• Kino
  • Mapa
  • Ogłoszenia
  • Forum
  • Komunikacja
  • Raport

To oni interweniują na pokładach samolotów

Jakub Gilewicz
10 marca 2018 (artykuł sprzed 6 lat) 

Chwyty obezwładniające, paralizator elektryczny, a w pogotowiu broń palna. Funkcjonariusze Zespołu Interwencji Specjalnych z Morskiego Oddziału Straży Granicznej mają wiele sposobów na agresywnych pasażerów. W ubiegłym roku ZIS interweniował ponad 30 razy na pokładach samolotów w Porcie Lotniczym Gdańsk.



Byłe(a)ś świadkiem interwencji w samolocie służb odpowiedzialnych za bezpieczeństwo?

Agresywni pasażerowie łagodnieją na sam ich widok.
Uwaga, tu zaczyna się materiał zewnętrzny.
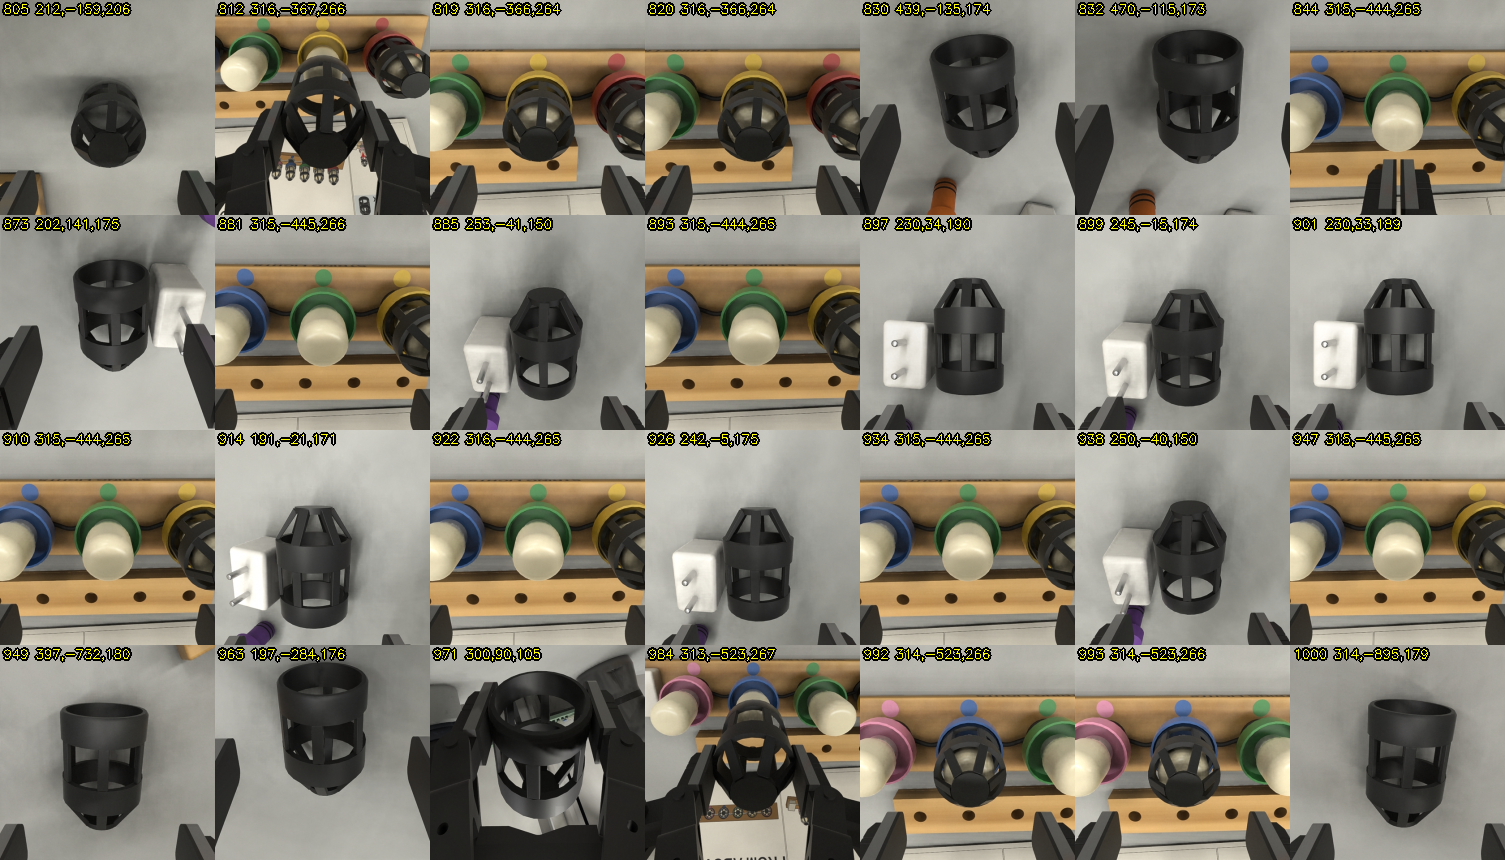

Tak było, kiedy sześciu mężczyzn z województwa pomorskiego i zachodniopomorskiego awanturowało się na pokładzie samolotu, który miał lecieć do Mediolanu. Wystarczyło, że na pokład weszli funkcjonariusze ZIS i grupa dotąd agresywnych pasażerów, bez obezwładniania i zakuwania w kajdanki, dobrowolnie wyszła z samolotu.

- W większości przypadków pasażerowie, widząc nas, uspokajają się i w naszej asyście dobrowolnie opuszczają pokład statku powietrznego - przyznaje jeden z członków ZIS.
Mimo to zdarzają się podróżni, którzy nie chcą odpuścić. Choćby 40-latek z woj. mazowieckiego, który szarpał się z innym pasażerem i nie słuchał poleceń załogi czy 34-latek z Koszalina, który był wulgarny i nie reagował na polecenia kapitana i stewardes. Funkcjonariusze ZIS użyli więc siły. Późniejsze badania wykazały, że obaj mężczyźni byli pijani.

W ubiegłym roku na pokładach samolotów ZIS interweniował ponad 30 razy. Z kolei od stycznia br., jak wylicza mjr SG Mariusz Antczak, tego typu interwencje były cztery.

- Od początku tego roku placówka odnotowała łącznie dziewięć interwencji w stosunku do osób naruszających warunki bezpieczeństwa lotniska i pasażerów naruszających warunki przewozu. Z czego na pokładzie samolotu takich interwencji mieliśmy cztery, a jedna dotyczyła aż sześciu pasażerów - opowiada mjr SG Mariusz Antczak, kierownik Grupy Bezpieczeństwa Lotów w Placówce Straży Granicznej w Gdańsku.

Jaką broń i zadania mają funkcjonariusze ZIS?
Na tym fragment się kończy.